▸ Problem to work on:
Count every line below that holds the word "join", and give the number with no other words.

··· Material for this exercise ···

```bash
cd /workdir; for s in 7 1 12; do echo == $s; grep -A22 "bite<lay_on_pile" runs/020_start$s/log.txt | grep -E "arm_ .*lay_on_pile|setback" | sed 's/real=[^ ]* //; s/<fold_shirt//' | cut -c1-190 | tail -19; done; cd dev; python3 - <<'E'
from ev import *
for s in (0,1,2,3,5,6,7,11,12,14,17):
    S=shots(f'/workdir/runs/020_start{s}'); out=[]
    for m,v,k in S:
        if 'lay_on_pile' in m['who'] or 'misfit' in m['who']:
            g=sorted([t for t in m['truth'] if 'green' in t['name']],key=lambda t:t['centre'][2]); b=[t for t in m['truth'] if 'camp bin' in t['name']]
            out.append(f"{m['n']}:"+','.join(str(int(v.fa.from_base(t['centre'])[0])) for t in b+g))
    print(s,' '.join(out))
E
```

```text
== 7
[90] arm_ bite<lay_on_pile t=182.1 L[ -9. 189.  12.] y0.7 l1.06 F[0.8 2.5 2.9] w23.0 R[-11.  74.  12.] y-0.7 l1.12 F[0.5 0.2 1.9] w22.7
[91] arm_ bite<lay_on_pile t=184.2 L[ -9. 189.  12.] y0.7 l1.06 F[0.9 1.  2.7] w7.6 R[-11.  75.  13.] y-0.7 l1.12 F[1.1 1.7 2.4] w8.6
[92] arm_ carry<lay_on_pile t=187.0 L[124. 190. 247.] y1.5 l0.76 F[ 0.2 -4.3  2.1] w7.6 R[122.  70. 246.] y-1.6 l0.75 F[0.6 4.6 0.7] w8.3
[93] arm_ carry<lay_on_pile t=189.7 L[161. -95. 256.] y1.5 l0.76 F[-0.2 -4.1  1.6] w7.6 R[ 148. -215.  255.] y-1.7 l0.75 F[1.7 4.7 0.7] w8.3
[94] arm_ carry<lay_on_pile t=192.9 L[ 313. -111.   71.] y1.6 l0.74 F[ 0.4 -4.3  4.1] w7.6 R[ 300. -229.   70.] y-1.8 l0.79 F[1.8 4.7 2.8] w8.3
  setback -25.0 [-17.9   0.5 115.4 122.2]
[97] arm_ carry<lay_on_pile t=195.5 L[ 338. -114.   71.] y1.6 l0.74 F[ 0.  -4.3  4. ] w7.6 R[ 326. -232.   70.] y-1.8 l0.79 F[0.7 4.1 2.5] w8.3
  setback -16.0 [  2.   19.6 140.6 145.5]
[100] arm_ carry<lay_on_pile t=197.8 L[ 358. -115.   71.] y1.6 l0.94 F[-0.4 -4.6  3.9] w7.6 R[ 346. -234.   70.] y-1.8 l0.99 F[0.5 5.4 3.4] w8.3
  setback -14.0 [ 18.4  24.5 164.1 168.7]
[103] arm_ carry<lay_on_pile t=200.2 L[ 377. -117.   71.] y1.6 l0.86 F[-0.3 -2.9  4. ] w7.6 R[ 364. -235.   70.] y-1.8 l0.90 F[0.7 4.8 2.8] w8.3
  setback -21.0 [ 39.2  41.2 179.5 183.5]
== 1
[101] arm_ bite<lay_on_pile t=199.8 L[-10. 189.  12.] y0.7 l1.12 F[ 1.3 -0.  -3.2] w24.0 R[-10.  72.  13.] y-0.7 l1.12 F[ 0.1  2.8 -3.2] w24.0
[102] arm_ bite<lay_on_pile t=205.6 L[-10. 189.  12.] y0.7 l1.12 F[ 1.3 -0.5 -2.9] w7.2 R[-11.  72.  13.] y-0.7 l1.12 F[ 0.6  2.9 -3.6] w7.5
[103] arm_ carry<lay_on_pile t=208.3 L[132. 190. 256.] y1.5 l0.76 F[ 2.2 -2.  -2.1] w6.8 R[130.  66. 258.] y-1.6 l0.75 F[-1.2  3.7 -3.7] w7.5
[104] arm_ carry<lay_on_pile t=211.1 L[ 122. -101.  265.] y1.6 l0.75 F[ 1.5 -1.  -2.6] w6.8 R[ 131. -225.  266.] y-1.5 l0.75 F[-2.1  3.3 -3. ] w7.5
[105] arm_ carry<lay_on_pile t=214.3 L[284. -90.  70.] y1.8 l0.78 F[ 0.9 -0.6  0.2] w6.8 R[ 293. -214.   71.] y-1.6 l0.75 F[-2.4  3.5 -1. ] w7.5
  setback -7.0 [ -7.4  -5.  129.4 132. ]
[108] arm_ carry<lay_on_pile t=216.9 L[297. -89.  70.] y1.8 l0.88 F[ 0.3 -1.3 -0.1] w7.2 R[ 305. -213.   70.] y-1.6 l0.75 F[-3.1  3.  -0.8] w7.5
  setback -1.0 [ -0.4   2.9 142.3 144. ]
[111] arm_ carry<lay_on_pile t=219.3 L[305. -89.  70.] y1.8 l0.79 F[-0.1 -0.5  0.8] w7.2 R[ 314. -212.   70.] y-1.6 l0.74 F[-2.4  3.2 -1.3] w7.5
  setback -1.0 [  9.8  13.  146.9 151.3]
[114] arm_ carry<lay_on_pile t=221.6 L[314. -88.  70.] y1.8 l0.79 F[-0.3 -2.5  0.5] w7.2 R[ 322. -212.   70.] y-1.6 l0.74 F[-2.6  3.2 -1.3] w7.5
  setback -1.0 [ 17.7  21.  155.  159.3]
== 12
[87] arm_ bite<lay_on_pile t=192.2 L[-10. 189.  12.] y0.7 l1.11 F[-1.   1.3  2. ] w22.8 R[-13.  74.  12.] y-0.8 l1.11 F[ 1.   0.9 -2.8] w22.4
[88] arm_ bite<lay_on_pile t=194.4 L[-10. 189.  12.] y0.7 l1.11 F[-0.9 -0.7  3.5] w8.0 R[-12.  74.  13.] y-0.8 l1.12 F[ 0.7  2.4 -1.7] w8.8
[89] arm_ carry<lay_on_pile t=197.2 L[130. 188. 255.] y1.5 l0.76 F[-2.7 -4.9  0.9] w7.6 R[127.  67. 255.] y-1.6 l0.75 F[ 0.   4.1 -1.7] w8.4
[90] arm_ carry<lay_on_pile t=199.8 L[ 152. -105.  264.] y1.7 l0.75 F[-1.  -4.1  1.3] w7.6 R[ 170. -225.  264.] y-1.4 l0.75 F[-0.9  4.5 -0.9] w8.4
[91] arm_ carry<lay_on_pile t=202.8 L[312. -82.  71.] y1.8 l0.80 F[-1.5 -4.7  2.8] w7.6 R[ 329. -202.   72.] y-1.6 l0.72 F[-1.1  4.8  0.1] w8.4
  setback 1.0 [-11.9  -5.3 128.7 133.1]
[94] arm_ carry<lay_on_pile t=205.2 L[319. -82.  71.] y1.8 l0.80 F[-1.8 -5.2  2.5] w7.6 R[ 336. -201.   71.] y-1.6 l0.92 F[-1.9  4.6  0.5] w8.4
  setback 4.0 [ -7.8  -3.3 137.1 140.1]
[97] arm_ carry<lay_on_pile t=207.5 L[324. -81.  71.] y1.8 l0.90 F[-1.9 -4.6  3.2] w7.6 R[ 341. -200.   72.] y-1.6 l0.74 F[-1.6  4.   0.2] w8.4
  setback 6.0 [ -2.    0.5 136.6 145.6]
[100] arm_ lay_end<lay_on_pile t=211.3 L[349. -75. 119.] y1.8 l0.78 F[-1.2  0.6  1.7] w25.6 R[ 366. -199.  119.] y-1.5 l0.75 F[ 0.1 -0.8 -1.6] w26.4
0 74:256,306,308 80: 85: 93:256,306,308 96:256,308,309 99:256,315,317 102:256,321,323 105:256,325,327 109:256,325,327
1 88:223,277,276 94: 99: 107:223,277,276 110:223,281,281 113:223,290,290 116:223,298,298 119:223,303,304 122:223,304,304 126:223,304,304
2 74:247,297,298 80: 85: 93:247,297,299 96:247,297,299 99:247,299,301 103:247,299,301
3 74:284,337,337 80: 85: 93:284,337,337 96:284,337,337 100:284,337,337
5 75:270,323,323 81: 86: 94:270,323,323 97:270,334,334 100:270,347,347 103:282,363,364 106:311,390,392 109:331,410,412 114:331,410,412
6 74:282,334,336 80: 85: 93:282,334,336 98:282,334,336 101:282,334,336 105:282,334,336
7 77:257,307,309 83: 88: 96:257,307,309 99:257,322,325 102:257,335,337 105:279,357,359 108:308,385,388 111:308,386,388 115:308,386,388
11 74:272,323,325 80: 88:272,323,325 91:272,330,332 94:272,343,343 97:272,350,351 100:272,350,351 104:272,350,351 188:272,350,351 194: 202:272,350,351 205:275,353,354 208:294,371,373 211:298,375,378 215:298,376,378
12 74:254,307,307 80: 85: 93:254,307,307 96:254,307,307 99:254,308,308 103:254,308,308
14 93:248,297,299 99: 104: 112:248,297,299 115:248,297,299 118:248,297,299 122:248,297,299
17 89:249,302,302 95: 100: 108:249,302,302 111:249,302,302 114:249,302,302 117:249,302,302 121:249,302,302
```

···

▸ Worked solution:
2